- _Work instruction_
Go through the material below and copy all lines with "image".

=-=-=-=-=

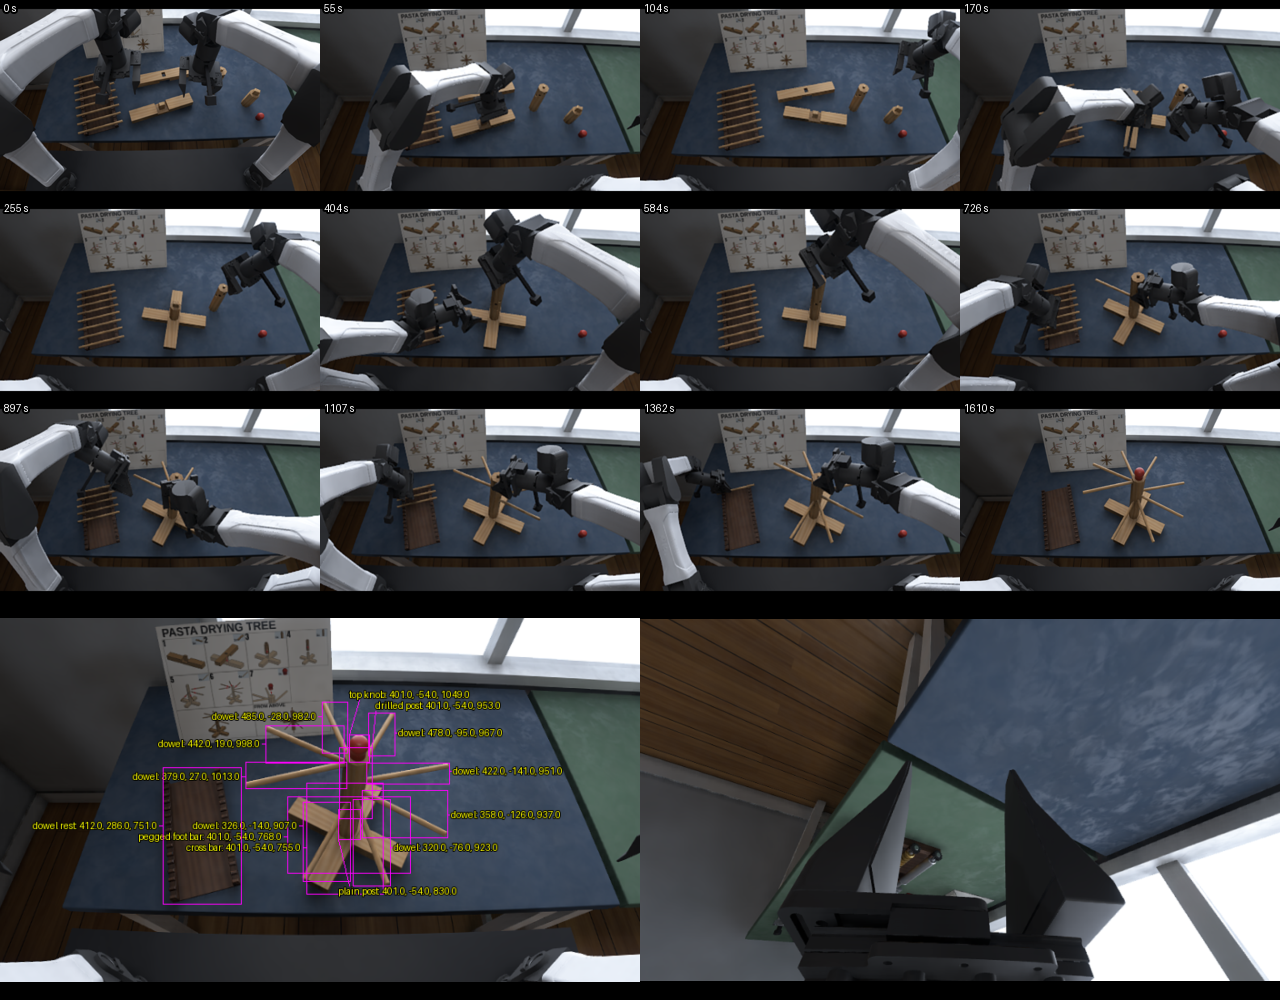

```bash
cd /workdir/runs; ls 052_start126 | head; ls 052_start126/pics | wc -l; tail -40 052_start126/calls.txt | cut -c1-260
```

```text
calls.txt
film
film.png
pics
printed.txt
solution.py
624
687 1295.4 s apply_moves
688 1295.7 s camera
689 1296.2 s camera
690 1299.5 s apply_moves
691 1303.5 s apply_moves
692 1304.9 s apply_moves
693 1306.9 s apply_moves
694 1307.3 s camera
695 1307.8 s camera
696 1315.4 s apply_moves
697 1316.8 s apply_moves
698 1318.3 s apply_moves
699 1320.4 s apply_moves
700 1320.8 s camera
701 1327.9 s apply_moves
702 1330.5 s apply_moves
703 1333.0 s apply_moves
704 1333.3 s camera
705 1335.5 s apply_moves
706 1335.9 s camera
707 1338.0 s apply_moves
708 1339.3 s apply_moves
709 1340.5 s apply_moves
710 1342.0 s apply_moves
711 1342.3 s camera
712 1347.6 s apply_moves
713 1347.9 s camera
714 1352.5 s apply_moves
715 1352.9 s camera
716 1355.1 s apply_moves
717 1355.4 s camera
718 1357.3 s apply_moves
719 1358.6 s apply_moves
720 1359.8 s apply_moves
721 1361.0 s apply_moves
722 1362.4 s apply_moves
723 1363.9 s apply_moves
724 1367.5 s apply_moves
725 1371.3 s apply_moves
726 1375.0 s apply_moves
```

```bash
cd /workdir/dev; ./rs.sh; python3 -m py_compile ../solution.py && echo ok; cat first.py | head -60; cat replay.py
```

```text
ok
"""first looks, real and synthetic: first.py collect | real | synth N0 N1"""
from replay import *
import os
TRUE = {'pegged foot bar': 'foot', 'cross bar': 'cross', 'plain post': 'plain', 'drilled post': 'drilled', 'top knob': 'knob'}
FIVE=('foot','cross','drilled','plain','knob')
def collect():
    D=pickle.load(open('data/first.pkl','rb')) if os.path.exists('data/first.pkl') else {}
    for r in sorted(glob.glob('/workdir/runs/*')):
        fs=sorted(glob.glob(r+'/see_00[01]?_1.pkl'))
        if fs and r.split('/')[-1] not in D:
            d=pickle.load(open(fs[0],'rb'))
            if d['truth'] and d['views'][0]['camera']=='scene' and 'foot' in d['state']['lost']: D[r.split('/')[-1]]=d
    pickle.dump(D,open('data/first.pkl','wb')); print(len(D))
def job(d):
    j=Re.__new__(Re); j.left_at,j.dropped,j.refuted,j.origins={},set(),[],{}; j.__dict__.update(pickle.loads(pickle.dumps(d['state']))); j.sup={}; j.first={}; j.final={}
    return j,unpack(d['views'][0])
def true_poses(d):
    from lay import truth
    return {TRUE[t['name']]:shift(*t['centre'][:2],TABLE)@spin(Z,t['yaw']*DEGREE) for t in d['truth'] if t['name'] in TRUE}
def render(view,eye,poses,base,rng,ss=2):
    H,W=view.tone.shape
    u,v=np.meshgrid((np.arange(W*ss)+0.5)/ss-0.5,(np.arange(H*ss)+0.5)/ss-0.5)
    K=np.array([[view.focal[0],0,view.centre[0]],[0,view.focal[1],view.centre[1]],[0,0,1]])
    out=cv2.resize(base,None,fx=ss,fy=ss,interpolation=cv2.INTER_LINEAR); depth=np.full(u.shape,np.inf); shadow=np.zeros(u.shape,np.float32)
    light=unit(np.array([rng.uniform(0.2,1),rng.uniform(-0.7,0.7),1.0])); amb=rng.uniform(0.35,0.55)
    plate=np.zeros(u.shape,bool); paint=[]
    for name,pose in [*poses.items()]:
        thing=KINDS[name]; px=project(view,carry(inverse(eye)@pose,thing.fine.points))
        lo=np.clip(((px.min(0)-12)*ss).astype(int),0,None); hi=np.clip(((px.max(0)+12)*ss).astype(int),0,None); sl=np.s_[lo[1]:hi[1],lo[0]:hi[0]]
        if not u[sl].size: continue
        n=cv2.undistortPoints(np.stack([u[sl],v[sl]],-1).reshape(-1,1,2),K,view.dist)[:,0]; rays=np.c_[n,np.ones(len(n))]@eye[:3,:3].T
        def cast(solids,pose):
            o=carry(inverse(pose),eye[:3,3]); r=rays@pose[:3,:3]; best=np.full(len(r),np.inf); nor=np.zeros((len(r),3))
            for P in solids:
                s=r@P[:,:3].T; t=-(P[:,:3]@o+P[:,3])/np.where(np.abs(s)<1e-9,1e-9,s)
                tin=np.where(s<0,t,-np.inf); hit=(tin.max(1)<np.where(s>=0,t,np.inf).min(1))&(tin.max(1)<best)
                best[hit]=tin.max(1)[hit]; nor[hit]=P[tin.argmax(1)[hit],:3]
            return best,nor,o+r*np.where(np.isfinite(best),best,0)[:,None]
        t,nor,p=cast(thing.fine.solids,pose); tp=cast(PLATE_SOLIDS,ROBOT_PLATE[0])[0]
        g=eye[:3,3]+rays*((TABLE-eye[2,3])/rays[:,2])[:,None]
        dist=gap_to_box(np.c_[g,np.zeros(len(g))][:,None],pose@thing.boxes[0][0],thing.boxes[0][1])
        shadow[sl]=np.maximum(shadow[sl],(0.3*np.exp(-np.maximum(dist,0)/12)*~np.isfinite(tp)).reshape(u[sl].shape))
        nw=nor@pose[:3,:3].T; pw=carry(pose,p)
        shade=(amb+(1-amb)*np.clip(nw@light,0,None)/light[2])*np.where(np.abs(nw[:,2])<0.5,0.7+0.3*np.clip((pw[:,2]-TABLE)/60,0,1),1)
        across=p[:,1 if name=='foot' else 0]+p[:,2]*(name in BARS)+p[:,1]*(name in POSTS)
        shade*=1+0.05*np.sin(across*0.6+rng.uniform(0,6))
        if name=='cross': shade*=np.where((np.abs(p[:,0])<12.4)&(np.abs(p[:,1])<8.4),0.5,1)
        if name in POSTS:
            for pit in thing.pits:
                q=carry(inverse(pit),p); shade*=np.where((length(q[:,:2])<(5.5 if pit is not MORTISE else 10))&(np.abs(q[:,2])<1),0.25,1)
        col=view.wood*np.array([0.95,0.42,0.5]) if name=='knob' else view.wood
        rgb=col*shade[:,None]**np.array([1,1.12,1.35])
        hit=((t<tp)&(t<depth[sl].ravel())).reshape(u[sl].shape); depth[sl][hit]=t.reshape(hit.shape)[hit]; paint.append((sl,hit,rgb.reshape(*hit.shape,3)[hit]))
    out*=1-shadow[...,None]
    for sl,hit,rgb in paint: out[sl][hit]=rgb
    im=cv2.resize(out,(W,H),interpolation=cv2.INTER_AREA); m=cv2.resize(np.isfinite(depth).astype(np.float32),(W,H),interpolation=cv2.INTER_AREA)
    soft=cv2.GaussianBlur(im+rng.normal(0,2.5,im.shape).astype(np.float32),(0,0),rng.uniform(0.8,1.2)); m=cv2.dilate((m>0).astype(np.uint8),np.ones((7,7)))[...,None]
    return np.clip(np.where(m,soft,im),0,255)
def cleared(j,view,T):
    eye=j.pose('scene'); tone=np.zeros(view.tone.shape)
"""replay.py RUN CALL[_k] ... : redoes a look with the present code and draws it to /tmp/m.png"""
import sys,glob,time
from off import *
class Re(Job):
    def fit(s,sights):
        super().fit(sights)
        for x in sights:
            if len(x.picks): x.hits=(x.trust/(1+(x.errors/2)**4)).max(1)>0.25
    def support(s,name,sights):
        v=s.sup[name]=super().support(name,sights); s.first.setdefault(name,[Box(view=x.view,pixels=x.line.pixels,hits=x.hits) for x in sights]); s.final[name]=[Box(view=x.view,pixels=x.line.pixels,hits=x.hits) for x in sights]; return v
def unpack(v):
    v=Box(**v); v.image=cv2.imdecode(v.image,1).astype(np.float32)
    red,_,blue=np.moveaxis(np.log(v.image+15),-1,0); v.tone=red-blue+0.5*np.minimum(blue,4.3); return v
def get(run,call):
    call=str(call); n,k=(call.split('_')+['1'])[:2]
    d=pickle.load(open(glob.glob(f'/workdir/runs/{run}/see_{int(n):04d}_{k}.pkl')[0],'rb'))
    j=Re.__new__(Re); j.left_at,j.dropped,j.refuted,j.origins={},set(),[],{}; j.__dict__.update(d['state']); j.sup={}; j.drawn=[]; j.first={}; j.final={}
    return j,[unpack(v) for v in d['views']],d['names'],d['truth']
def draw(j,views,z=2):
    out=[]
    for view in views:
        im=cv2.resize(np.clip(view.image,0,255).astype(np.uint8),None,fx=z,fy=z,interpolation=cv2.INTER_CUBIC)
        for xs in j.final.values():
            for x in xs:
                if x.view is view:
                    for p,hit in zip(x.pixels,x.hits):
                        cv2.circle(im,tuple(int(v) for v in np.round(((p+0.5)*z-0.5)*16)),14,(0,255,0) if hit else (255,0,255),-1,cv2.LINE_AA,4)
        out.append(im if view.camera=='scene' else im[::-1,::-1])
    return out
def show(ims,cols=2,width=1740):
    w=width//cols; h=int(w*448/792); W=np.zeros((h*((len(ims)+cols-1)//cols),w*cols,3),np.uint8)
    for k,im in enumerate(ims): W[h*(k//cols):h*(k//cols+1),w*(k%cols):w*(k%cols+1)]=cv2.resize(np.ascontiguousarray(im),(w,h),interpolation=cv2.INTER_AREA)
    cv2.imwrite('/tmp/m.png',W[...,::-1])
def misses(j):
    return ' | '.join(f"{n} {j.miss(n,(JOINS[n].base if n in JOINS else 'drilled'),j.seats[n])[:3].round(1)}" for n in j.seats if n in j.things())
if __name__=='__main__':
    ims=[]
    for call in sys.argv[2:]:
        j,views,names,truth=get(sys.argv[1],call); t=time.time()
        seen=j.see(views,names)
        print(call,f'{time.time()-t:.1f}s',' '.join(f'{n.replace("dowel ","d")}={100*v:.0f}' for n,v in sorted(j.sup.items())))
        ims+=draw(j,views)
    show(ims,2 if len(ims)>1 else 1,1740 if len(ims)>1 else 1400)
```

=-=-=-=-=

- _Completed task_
    v=Box(**v); v.image=cv2.imdecode(v.image,1).astype(np.float32)
    red,_,blue=np.moveaxis(np.log(v.image+15),-1,0); v.tone=red-blue+0.5*np.minimum(blue,4.3); return v
        im=cv2.resize(np.clip(view.image,0,255).astype(np.uint8),None,fx=z,fy=z,interpolation=cv2.INTER_CUBIC)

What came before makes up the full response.